Non. Mais Google s’interroge sur les limites à donner à son pouvoir. La société a d’ailleurs crée un comité d’éthique sur l’intelligence artificielle. Comment l’encadrer? Comment éviter qu’elle ne devienne nocive pour l’humanité? Beaucoup de scientifiques ont lancé un cri d’alarme sur cette question-là. En mai 2014, le physicien britannique Stephen Hawking a mis en garde contre les dangers de l’intelligence artificielle dans une tribune publiée dans le quotidien britannique The Independent. Fondateur de PayPal et de Space X, physicien reconnu, le Sud-Africain Elon Musk a de son côté affirmé en août 2014 sur Twitter que l’intelligence artificielle représentait «certainement un danger encore plus grand que celui des armes nucléaires».

Ne vaudrait-il donc pas mieux que ces recherches soient encadrées par les pouvoirs publics?
Oui, elles devraient l’être. Mais ont-ils intérêt à limiter le pouvoir de Google? Pas sûr. Google contribue à maintenir le leadership technologique américain. Google fait partie du pouvoir des Etats-Unis.
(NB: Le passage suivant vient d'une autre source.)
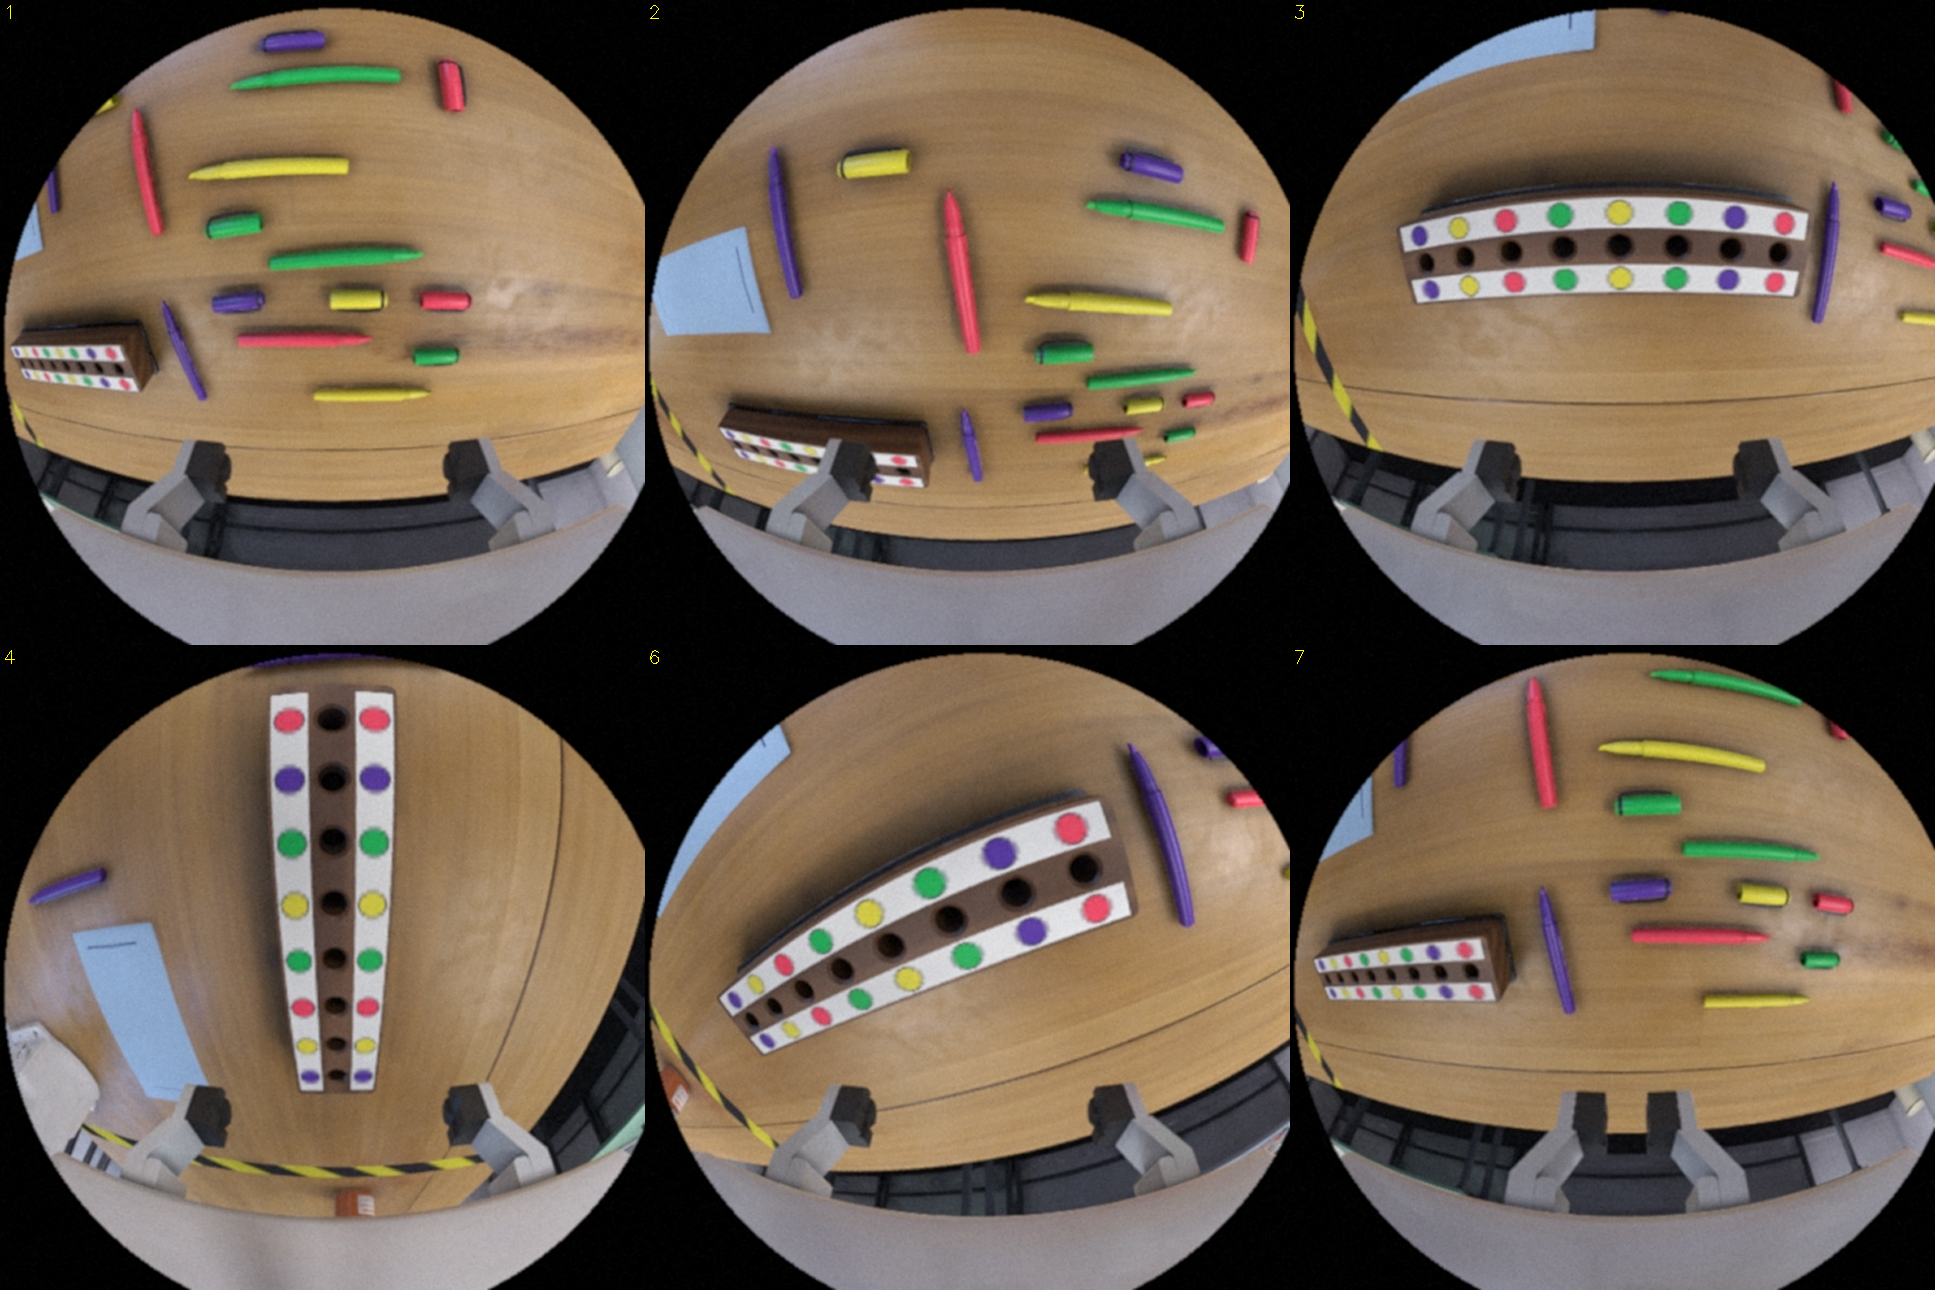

Tout de même, c’est d’un grand bouleversement dont on parle. L’Etat ne va-t-il pas mettre son holà à un moment donné?
Les transhumanistes veulent changer l’homme et il est fort à parier que l’opposition politique sera violente. Le clivage gauche-droite risque de disparaître et d’être remplacé par l’opposition entre transhumanistes et bio conservateurs, ceux qui seront contre les manipulations génétiques chez l’homme.

Le transhumanisme est régulièrement mis en doute pour son manque de fondements scientifiques. Pourquoi? N’est-ce que de la science-fiction?
Le transhumanisme est une vision: celle de l’immortalité. Nous sommes encore dans le domaine de la prophétie, voilà pourquoi. En réalité, les NBIC se développent très rapidement et beaucoup de choses qui semblaient impossibles sont en train de devenir réalité. La Google Car en est un très bon exemple.